January 31, 2014 - February 1, 2014  |  Stevenson Fireside Lounge


This two-day event includes a poetry reading and an interdisciplinary symposium featuring graduate students, faculty, and a keynote from Johanna Drucker.

Friday, January 31, 2014: Poetry reading at 6 p.m. at the Felix Kulpa Gallery

Featuring Johanna Drucker with Eireene Nealand, Margaret Rhee, and Tsering Wangmo

Saturday, February 1, 2014: Interdisciplinary symposium at Humanities 1, room 210

Panel One: Textual and Visual Technologies—Pre-Histories of a Digital Era

Panel Two: Digital Practice and Database Aesthetics

Panel Three: Neoliberalism and the Digital Future

Keynote from Johanna Drucker: Towards a New Humanism

The activities associated with the term “digital humanities” have gained much attention recently in academic and mainstream venues. But have core values of humanism been discounted as a result? Do the techniques of analytic processing or other engagements with large data displace or devalue those of more traditional method and even, perhaps, traffic in the worst kind of concessions to administered culture? Might these digital approaches be at odds with the tenets of humanistic inquiry? What are the ways out of a binaristic opposition between a retro-oriented, possibly conservative, defense of “the humanities” and a techno-digital approach that seems to some to dehumanize cultural materials by treating them as “data”? The answer might be in recovering the methods of humanism, rather than just its objects.
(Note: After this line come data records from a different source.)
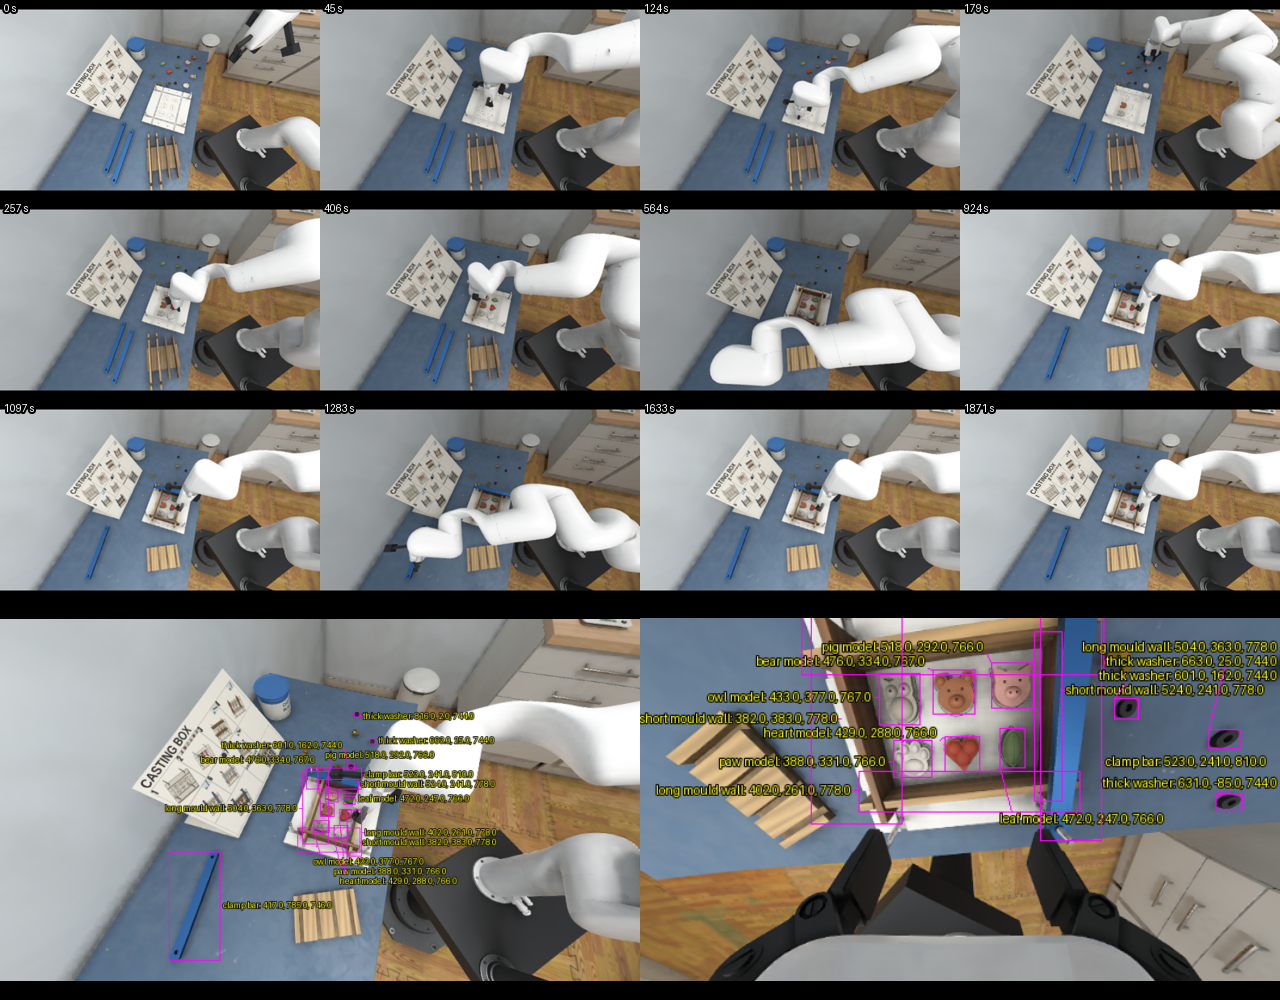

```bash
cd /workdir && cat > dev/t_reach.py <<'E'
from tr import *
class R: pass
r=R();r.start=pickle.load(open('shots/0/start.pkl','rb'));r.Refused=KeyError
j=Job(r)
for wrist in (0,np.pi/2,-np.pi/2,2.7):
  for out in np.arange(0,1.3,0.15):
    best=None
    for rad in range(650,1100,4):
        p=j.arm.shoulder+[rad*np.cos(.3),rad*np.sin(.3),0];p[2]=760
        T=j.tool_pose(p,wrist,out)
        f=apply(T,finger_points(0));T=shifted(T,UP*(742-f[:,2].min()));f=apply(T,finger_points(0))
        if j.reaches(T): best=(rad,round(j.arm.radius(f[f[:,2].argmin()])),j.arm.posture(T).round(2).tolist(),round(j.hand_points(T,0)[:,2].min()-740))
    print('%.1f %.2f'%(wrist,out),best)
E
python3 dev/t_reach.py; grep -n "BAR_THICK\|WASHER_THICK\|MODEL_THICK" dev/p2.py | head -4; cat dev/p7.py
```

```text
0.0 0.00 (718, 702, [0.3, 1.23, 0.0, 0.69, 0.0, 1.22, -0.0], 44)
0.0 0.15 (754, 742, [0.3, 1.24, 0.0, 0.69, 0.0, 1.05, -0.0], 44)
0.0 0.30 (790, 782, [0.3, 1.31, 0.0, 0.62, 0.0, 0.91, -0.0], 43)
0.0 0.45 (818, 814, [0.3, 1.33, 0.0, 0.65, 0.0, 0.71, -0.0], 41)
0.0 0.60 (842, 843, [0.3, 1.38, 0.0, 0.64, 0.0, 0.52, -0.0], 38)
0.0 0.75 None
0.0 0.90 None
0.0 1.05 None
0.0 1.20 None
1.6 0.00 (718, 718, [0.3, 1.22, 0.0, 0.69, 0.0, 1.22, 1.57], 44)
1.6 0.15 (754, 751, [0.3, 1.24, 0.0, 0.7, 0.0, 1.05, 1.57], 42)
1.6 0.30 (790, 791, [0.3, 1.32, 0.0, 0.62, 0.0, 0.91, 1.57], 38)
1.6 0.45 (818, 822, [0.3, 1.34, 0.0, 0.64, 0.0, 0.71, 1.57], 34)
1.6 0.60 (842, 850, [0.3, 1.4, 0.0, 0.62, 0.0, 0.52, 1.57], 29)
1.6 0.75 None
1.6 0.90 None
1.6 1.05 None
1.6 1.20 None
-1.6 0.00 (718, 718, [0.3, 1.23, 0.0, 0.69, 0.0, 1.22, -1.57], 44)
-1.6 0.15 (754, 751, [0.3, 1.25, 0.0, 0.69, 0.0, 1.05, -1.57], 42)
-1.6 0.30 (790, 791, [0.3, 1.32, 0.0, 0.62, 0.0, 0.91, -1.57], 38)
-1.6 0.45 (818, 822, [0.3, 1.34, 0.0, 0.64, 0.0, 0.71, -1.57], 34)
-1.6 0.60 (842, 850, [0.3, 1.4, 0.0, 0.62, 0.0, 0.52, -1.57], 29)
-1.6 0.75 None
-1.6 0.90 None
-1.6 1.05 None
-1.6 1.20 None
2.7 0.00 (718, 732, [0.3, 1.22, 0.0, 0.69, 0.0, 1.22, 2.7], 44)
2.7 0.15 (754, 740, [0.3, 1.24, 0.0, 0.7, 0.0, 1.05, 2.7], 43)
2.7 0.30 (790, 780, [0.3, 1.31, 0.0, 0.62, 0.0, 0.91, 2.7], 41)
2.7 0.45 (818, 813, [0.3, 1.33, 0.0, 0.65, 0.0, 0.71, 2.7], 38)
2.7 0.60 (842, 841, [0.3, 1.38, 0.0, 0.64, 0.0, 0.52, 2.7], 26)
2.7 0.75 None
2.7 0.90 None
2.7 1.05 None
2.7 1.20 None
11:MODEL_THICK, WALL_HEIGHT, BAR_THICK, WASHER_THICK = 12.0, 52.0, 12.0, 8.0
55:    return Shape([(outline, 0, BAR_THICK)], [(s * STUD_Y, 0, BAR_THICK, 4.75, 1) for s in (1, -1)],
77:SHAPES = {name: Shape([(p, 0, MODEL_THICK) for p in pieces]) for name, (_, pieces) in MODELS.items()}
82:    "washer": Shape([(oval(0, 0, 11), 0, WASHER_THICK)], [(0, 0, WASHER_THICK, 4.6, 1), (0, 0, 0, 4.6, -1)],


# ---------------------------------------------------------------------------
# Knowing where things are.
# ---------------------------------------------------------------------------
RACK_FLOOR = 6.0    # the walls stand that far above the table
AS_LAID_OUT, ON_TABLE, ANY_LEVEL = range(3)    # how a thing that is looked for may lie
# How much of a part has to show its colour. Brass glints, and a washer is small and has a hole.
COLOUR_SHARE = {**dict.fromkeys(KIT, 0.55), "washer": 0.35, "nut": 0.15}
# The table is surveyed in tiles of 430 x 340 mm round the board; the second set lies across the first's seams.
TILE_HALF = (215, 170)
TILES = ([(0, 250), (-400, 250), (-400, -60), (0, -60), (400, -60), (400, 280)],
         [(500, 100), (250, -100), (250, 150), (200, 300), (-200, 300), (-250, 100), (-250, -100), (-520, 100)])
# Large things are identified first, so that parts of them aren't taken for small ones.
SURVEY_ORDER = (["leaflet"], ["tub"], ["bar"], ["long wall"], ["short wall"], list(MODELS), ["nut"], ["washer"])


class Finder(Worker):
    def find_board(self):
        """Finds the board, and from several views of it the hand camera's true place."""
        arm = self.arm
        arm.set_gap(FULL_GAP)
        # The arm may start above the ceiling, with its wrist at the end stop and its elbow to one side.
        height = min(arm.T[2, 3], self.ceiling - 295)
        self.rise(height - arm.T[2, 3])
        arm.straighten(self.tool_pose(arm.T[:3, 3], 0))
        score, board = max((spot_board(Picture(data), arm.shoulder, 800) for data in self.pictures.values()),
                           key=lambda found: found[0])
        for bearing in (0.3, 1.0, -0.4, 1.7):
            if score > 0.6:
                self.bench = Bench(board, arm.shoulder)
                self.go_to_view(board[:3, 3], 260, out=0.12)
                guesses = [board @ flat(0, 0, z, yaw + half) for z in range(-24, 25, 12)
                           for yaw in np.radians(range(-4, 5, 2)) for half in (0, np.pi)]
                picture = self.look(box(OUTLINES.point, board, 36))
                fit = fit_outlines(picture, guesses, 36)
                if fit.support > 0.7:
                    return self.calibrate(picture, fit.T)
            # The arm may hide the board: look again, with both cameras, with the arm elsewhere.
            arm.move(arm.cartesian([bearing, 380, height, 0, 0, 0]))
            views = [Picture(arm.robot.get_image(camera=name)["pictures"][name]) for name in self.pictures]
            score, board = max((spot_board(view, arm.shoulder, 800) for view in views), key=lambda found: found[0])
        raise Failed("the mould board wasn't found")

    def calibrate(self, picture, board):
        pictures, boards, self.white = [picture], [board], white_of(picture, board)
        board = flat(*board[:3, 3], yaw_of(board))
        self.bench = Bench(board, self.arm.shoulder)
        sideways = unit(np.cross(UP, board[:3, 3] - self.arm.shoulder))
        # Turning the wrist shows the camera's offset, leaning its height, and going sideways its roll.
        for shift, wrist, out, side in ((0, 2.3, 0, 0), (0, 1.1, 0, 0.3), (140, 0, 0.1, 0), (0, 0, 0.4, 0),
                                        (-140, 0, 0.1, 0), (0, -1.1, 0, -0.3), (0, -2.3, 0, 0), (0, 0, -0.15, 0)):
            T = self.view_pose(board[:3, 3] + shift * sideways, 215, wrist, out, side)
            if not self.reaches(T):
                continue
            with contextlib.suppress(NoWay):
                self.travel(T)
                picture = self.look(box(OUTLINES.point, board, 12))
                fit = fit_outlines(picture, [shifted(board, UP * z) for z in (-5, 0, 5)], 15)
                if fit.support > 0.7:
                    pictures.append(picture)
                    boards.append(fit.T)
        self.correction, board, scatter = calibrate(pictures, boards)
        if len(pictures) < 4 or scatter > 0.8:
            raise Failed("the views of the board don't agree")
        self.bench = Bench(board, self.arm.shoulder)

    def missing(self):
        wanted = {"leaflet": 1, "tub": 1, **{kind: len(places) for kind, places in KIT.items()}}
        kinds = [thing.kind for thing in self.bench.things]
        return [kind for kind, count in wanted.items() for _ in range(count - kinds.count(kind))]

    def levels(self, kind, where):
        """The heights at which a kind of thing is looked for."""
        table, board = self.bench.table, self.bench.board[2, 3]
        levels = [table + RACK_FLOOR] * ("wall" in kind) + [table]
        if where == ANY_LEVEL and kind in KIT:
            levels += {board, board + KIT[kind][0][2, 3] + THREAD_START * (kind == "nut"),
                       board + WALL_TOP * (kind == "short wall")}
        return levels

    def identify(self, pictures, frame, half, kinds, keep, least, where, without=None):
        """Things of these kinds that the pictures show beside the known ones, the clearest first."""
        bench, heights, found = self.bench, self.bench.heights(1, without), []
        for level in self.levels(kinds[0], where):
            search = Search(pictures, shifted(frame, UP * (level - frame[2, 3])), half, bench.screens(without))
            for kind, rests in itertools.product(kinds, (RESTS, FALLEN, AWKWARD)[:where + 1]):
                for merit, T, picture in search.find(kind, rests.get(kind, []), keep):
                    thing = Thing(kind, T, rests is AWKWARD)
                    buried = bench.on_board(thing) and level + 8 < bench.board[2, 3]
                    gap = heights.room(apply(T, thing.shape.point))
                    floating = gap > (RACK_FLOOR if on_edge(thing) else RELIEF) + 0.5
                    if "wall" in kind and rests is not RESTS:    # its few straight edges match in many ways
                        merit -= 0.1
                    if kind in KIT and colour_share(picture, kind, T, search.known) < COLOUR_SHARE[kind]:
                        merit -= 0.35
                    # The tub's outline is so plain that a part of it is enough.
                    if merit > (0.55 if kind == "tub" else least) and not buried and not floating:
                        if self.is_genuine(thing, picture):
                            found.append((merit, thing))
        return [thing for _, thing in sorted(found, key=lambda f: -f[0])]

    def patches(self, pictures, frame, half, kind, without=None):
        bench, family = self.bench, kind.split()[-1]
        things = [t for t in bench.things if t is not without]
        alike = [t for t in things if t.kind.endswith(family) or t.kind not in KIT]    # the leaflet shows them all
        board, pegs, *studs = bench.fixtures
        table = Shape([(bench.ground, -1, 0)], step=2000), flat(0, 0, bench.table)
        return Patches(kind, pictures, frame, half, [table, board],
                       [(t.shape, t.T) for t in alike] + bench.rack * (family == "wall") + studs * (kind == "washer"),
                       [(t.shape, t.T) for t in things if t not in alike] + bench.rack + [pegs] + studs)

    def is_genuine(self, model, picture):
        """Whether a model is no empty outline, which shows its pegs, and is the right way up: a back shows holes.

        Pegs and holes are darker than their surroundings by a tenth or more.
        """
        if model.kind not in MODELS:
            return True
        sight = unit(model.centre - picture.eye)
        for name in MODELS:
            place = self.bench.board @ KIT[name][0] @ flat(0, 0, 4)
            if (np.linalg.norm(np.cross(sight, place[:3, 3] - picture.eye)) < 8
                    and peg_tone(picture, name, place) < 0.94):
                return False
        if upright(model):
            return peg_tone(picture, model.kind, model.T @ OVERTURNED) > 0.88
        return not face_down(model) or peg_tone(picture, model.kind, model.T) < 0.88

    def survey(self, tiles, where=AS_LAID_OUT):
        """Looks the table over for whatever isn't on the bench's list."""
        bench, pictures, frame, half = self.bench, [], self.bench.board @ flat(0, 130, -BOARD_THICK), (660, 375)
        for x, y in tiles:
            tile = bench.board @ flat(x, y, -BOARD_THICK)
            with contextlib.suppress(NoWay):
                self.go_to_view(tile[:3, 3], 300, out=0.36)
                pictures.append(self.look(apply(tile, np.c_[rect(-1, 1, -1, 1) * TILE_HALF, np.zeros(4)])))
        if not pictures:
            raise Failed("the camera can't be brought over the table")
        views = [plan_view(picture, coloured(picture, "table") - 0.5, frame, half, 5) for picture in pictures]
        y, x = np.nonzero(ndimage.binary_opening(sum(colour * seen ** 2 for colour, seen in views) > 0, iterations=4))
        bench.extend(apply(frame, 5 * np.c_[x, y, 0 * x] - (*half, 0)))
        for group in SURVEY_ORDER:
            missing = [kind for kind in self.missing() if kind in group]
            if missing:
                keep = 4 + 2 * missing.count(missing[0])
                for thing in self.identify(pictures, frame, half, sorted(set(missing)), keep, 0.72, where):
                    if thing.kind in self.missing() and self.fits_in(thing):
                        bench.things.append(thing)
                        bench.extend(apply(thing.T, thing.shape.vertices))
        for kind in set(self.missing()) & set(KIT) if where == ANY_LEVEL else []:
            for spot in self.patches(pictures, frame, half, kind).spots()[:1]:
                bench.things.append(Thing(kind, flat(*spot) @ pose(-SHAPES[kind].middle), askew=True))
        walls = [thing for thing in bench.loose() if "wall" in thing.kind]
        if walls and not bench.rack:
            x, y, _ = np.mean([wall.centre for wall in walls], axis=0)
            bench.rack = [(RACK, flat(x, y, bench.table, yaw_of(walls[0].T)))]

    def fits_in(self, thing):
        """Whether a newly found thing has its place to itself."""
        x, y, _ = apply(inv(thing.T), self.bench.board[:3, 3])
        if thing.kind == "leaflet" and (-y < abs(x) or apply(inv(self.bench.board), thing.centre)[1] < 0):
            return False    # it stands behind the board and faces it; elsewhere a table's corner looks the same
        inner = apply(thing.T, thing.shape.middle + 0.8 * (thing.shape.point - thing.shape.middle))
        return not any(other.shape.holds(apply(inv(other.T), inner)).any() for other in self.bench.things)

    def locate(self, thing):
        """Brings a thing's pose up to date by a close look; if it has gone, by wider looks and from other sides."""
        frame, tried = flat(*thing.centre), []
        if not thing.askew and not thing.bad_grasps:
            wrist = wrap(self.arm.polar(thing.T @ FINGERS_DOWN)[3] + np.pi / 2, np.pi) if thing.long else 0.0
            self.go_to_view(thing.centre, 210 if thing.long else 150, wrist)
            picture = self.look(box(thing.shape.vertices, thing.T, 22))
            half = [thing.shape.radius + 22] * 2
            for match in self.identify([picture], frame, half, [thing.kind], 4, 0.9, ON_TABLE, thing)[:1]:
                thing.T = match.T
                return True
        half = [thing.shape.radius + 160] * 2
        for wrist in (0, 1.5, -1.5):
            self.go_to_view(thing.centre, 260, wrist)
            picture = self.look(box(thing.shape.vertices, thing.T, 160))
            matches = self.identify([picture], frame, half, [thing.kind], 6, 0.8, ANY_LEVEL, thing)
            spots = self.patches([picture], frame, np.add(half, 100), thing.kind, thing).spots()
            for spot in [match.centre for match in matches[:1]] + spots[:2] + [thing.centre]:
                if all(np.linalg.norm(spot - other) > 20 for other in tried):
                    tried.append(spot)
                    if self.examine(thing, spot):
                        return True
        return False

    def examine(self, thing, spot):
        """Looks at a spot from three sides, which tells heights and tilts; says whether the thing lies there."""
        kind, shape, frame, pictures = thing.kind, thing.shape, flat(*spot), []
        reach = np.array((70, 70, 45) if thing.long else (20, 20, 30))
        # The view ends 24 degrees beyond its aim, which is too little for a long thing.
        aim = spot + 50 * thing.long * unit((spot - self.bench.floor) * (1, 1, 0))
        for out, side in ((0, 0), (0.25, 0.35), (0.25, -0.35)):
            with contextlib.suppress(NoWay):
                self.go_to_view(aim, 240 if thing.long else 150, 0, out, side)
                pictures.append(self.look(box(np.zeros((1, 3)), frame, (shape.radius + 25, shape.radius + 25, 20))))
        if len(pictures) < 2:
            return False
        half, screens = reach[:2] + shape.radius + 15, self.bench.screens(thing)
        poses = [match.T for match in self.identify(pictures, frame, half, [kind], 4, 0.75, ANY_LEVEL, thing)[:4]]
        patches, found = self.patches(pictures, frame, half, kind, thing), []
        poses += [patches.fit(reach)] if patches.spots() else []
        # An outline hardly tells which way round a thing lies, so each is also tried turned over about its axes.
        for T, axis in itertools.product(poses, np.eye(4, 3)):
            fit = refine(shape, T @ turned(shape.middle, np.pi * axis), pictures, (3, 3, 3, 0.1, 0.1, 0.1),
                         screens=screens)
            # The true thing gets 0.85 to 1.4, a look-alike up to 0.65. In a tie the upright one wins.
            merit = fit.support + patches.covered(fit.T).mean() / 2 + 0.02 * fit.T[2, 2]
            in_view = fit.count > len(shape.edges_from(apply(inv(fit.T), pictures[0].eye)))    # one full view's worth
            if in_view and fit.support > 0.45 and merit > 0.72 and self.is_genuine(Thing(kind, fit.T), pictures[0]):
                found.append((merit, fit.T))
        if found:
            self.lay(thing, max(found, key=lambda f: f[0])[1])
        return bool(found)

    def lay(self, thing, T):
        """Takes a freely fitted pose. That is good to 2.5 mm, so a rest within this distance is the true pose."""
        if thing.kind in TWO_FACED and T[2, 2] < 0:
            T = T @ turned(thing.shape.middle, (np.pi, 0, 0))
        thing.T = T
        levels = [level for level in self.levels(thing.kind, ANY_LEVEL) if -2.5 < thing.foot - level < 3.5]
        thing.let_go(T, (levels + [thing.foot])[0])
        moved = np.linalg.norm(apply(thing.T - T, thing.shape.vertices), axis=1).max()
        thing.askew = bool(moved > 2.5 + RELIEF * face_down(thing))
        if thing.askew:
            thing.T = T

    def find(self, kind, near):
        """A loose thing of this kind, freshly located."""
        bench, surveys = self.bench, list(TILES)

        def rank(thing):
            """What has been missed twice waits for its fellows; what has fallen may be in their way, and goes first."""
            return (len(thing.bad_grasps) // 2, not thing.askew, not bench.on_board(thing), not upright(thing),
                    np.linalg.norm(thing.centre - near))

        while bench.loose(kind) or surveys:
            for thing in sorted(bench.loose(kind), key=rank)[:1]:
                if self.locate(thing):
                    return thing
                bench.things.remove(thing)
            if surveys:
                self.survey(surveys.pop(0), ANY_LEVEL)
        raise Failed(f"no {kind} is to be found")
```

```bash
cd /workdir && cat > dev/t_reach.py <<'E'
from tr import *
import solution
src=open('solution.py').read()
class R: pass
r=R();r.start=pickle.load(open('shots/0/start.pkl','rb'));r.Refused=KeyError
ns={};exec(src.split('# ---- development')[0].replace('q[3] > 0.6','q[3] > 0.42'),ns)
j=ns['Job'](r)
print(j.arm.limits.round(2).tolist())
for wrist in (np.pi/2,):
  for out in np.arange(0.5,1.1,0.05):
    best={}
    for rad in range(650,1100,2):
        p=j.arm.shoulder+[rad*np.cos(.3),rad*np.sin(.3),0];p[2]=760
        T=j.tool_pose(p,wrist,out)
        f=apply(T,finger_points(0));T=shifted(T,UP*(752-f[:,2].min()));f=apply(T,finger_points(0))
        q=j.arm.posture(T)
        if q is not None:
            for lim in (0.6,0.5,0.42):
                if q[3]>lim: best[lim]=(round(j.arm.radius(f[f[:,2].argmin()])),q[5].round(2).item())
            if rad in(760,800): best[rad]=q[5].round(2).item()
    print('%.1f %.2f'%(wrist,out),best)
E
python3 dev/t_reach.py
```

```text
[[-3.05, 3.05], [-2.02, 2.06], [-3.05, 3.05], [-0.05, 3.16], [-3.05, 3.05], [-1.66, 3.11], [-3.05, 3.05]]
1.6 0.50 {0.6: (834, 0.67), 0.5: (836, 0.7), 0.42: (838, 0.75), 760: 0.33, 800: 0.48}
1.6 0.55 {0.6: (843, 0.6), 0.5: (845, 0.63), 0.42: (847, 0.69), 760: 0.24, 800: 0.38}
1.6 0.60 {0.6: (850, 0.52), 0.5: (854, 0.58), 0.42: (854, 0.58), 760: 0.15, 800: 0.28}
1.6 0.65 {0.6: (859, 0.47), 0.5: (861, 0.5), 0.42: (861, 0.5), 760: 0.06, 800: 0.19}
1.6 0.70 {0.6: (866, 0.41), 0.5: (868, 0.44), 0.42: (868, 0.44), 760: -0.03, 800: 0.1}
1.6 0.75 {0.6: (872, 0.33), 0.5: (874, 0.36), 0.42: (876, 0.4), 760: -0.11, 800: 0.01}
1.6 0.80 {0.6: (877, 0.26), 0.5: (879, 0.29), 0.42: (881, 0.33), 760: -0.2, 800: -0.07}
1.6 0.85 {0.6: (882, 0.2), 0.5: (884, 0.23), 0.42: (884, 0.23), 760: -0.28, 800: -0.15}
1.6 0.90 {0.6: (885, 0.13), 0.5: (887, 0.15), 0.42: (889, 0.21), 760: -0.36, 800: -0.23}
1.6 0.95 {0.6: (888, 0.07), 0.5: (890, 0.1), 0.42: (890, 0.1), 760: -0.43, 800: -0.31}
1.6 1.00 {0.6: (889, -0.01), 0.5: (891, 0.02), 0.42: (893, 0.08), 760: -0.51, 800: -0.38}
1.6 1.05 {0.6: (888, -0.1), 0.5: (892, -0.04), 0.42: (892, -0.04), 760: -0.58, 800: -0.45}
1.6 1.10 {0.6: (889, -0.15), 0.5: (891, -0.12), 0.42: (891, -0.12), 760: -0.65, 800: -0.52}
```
Engagement with the materiality of texts and artifacts crosses many disciplinary lines—from traditional critical studies, bibliography, and law to current studies of media archaeology, new materialism, and digital interpretation. This talk addresses ways in which the cultural authority of the humanities might be formulated as a new humanism whose methods and values extend traditional interpretative work while taking up some of the potential offered by data-driven and algorithm-based approaches to the study of human culture.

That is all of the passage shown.